Maloney challenges intelligence official about withholding Trump whistleblower complaint

Rep. Sean Patrick Maloney played a role this week in the televised questioning of a top intelligence official about the internal complaint that had just lit a fuse in Washington, propelling House Democrats into an impeachment inquiry against President Trump.

Maloney, a Cold Spring Democrat who serves on the House Intelligence Committee, got his turn during the testimony on Thursday of Joseph Maguire, the acting director of national intelligence. Maguire had received a whistleblower’s complaint reporting that Trump had asked the Ukrainian president to investigate former Vice President Joe Biden and his son, and had talked about American military aid to Ukraine during the same phone call. Macguire withheld the report from Congress after consulting with the White House and the office of Attorney General William Barr, who was named in the complaint.

Maloney wanted to know why Macguire had asked two subjects of the complaint for permission to forward it.

“My question, sir, was when you were considering prudence did you think it was prudent to give a veto power over whether the Congress saw this serious allegation of wrong doing to the two people implicated by it,” Maloney asked. “Is that prudent?”

Maguire responded: “I have to work with the situation the way it is, Congressman Maloney. Only the White House can determine or waive executive privilege. There is no one else to go to. And as far as a second opinion, my only avenue of that was to go to the Department of Justice Office of Legal Counsel.”

Maloney came back: “And you understand, sir, that if unchallenged by your own Inspector General, your decision, that prudence, would have prevented these serious allegations from ever reaching Congress?”

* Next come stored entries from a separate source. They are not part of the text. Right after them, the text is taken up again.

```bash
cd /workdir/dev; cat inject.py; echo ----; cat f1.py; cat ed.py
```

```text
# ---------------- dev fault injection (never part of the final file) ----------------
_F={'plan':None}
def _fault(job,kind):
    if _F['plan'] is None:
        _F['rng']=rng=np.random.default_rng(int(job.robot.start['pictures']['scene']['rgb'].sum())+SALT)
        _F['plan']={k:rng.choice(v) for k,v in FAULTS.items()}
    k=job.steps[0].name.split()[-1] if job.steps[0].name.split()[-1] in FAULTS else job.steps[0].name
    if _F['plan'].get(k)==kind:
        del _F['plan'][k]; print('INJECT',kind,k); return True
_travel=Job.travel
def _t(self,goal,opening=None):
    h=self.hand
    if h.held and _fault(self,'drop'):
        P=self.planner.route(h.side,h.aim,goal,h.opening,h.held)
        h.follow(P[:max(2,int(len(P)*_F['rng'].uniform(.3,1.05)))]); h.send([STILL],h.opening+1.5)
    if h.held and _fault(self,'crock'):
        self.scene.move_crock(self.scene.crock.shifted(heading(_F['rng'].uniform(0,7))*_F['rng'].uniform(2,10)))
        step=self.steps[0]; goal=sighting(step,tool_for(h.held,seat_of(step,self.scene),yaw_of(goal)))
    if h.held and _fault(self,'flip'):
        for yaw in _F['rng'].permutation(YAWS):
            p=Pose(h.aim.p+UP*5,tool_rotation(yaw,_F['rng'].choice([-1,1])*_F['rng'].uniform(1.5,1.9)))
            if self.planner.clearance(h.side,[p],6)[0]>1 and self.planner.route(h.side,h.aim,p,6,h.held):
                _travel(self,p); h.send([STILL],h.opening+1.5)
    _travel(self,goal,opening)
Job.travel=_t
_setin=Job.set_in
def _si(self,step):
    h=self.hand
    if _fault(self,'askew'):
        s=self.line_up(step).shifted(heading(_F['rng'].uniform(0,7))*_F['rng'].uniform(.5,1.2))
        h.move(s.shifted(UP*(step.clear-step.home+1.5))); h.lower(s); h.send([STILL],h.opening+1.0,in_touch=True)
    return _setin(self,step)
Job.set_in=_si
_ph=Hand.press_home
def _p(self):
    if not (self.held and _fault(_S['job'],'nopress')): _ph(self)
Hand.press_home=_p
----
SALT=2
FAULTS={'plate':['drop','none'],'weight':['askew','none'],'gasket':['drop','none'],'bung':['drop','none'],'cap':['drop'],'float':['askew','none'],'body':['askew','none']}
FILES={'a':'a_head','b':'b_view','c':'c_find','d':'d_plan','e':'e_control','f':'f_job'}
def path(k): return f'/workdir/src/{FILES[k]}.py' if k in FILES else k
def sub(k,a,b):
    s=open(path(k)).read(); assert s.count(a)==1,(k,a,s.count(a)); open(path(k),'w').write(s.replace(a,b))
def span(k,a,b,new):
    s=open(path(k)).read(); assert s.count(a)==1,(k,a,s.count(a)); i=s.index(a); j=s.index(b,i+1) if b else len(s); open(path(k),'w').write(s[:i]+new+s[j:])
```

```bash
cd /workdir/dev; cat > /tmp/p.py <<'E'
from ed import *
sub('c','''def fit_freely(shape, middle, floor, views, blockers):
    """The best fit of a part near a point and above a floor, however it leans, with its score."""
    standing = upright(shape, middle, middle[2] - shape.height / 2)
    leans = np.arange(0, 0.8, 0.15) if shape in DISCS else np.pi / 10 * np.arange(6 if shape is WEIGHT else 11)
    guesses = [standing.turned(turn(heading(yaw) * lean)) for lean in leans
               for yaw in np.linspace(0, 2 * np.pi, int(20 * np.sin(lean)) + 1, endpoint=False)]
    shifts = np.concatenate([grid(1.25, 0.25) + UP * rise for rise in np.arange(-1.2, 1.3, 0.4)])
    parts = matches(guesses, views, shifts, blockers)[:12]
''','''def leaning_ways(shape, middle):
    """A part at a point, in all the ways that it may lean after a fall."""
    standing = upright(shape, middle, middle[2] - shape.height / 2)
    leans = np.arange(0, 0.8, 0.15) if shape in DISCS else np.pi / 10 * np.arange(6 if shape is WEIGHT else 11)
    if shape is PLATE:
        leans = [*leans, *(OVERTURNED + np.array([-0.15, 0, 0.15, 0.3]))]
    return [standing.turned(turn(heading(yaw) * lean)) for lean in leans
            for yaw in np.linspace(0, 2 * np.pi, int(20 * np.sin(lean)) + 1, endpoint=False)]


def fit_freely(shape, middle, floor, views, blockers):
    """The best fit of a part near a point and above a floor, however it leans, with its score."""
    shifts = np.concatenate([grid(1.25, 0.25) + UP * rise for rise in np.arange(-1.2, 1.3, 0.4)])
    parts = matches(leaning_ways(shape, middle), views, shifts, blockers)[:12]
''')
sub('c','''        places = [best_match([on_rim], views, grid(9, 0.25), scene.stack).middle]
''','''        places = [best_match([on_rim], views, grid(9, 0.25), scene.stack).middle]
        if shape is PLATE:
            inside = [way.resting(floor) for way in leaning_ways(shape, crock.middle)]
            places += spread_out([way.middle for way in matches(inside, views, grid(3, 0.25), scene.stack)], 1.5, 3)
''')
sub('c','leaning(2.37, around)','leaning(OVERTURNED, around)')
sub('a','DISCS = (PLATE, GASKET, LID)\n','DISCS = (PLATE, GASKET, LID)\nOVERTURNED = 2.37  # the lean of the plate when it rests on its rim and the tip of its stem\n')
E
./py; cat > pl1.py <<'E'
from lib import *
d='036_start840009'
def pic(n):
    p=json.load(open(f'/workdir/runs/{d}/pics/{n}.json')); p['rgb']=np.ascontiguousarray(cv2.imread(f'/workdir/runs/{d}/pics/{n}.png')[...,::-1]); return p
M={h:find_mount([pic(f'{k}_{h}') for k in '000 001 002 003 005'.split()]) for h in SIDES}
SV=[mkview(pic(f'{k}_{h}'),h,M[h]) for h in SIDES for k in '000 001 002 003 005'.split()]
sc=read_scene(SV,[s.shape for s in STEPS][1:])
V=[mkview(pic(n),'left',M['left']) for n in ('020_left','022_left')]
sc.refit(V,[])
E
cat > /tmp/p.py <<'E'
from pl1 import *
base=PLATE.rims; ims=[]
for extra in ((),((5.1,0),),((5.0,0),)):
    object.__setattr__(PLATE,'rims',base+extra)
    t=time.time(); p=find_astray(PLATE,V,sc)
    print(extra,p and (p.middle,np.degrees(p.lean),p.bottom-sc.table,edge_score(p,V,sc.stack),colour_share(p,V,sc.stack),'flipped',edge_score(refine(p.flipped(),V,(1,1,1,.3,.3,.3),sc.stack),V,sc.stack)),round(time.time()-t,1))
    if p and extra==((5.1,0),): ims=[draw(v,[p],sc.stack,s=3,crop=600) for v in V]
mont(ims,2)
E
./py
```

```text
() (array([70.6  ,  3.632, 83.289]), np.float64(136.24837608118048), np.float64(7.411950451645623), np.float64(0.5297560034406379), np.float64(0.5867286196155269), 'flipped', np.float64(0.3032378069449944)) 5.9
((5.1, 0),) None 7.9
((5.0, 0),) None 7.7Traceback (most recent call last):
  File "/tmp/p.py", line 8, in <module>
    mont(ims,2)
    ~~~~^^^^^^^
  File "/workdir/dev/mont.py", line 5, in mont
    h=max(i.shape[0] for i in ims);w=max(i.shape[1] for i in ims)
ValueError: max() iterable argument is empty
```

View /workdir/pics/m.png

Maloney went on to ask Macguire several times if he had discussed the report directly with Trump, which Macguire said he couldn’t answer because his conversations with the president are confidential.

Maloney had joined the growing ranks of impeachment supporters two days earlier after the Ukraine controversy erupted, with the caveat that he would back such an inquiry unless recordings of Trump’s phone calls with the Ukrainian president and the whistleblower complaint were given to the Intelligence Committee and proved exculpatory. A rough transcript of a July call and the complaint have since been made public.

The Republican planning to challenge Maloney for the 18th District seat next year blasted Maloney for supporting impeachment on Tuesday, and fired additional shots after the releases of the transcript and complaint.

“The whistleblower complaint released yesterday has been completely debunked by the original transcript of the phone call between President Trump and Ukrainian President Zelensky,” Republican candidate Chele Chiavacci Farley said in a statement on Friday. “There was no quid pro quo.¬†It is reprehensible to watch members of Congress shamelessly push false information, despite evidence¬†to the contrary.”